In Reagan’s 1967 Address to the CRA he opened with, “I have that warm feeling a person gets when he knows he’s among friends.” Diving in, Reagan said:
“During the [1966 gubernatorial] campaign it looked almost as if we could put our fiscal house in order without resorting to new taxes. We did not know just how bad the situation was then. Now we have had access to, and a chance to read, the fine print. As a result, we have, as you know, submitted a revenue bill of nearly one billion dollars in increased taxes. … let’s set the record straight here and now.” (Italics added.)
In what followed, Reagan explained to the CRA (some were highly critical) the fiscal realities. Reagan’s tax increases in his first year were massive; reputable historians say the 1967 CA tax hikes were the highest ever in our state and the highest ever in any state house in the nation.

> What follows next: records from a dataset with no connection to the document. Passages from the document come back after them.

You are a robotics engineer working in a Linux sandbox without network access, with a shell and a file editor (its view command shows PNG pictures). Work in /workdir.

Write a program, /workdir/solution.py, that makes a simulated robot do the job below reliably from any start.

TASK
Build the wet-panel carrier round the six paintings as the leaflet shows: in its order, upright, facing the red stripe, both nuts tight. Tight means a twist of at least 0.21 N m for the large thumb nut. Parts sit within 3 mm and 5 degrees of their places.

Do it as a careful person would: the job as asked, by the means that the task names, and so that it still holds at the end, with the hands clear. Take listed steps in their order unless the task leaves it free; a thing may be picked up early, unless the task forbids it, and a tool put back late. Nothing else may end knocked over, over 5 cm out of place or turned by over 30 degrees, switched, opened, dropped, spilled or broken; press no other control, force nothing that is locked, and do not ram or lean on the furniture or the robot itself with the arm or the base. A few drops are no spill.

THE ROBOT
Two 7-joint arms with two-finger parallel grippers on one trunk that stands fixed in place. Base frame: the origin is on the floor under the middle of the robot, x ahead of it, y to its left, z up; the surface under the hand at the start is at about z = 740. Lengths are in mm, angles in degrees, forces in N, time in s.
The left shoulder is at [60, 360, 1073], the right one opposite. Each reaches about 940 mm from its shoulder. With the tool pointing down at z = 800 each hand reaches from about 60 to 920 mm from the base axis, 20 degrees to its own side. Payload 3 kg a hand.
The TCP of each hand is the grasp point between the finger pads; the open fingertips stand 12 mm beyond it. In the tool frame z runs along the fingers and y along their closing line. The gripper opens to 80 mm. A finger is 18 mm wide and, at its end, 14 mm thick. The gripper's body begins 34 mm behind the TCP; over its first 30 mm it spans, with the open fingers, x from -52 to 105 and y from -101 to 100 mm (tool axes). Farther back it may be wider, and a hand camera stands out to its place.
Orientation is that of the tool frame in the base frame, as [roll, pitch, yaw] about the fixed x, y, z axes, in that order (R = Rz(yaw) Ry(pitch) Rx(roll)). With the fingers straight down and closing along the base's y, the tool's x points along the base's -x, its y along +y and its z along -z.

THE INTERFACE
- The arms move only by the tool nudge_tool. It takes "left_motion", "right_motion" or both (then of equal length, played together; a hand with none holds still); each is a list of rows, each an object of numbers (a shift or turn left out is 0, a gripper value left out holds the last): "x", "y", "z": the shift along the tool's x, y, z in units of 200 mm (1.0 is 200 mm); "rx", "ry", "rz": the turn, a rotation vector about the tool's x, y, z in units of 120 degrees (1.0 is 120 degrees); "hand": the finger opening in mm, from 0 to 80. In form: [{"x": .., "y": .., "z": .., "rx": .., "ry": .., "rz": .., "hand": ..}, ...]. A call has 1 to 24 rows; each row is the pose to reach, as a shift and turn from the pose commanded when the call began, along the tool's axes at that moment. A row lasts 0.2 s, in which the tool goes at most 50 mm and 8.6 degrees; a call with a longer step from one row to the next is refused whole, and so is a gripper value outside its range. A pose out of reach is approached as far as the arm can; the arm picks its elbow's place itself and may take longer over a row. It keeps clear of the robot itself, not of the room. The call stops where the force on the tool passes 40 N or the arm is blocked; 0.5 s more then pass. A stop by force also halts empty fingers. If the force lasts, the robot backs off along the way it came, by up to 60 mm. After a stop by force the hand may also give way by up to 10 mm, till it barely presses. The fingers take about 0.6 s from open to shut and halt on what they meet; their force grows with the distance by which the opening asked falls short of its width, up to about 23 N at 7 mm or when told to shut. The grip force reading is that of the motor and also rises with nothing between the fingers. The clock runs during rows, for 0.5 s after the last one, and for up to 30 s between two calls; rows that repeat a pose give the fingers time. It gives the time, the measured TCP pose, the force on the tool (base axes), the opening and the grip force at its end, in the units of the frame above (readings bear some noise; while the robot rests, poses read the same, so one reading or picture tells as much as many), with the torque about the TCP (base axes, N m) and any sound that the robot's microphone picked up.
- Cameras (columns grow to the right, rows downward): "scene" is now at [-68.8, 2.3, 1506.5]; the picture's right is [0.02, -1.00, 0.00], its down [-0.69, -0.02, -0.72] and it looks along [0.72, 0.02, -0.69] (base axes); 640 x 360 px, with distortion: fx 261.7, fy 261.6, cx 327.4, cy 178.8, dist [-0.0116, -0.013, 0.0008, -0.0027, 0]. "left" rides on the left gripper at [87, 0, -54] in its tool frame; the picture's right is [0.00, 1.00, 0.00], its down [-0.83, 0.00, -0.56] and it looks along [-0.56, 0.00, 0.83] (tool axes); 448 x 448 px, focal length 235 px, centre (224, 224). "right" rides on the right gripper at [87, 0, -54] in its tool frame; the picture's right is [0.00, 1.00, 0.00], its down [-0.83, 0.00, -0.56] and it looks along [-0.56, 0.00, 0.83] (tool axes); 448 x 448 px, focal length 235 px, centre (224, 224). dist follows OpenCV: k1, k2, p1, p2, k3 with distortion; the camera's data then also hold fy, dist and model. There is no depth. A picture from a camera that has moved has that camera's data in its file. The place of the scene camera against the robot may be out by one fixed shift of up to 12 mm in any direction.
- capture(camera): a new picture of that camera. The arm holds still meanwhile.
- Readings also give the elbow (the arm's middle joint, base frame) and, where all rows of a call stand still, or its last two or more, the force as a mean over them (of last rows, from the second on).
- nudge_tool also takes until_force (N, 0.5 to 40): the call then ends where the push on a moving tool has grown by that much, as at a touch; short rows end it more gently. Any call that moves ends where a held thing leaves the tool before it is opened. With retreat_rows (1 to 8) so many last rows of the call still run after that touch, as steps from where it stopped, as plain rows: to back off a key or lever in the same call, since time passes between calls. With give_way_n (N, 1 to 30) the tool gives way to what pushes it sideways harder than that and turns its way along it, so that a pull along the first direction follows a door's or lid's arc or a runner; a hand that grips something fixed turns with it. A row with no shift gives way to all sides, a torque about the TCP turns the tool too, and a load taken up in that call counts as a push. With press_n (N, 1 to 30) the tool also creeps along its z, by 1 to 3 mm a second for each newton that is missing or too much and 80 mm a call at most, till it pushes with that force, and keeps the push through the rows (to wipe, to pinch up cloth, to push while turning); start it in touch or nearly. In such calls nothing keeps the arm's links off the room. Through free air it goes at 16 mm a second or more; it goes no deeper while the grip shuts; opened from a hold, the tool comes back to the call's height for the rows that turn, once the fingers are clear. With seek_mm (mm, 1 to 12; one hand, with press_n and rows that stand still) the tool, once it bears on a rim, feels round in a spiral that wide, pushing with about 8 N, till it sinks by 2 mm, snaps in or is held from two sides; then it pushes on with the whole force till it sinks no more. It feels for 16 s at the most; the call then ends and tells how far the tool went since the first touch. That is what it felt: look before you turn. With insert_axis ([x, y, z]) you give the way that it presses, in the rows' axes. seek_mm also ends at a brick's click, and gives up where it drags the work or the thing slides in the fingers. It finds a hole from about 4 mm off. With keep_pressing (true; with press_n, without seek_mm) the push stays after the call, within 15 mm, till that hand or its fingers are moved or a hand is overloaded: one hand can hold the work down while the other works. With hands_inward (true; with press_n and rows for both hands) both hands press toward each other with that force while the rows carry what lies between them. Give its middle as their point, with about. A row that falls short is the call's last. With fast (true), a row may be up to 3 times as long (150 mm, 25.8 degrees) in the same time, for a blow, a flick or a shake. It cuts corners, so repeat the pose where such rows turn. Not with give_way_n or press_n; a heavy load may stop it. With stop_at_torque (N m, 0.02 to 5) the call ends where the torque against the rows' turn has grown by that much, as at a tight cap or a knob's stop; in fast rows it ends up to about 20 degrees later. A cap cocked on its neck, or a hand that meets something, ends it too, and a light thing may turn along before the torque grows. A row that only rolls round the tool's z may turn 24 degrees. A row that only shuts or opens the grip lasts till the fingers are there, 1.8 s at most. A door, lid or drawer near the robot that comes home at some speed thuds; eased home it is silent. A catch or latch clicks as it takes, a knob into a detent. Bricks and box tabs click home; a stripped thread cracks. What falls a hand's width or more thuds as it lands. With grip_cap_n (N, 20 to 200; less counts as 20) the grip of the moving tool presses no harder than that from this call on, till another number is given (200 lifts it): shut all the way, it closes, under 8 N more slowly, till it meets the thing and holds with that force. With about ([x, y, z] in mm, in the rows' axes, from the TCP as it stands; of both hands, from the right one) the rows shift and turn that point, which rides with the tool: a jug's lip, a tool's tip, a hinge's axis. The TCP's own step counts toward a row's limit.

Accounts of Reagan’s political wrangling with Jesse Unruh the Democrat leader over the tax hike are fascinating. Reagan urgently needed the tax increase as his other legislation was blocked by Dems and his new administration floundering in a fiscal mess inherited from Pat Brown.
The point here is not that Reagan’s 1967 tax hike was a good thing. Far from it. Reagan’s record on taxes was frankly quite spotty; in both Sacramento and Washington Reagan failed to shrink the leviathan state. It will take fifty to a hundred years to complete what Reagan started, a roll back of the New Deal and Great Society in favor of the liberty he loved.
The point is that the 1967 California tax hikes were both strategic and necessary.
Had Reagan been hamstrung by purists and ideologues during his first year as governor, he would never have won re-election in California nor gone on to become our 40th president. Had Reagan not been a supple, strategic and pragmatic conservative—principled but capable of making deals with liberal pols like Jesse Unruh and Tip O’Neil— we might have had two terms of Jimmy Carter and still live in a world with an Iron Curtain.
Given the present realities in California— the fractured finances of the CRP, the potential for further registration decay, the gelding in the legislature, the stark demography—we must reject ideology and embrace the principled conservatism, capable of compromise, of Ronald Reagan.
We must NOT become mushy moderates.
We must NOT allow Democrats to define us.
We must NOT violate the 11th Commandment.
But we must also once again redefine conservatism—as Reagan did— so that the long, historical march toward a smaller state, political liberty and economic freedom can continue.
Towards the end of Ronald Reagan’s 1967 Address to the CRA he says:
“We cannot offer… a narrow sectarian party in which all must swear allegiance to prescribed commandments… This kind of party soon disappears in a blaze of glorious defeat… it never puts into practice its basic tenets, no matter how noble they may be.”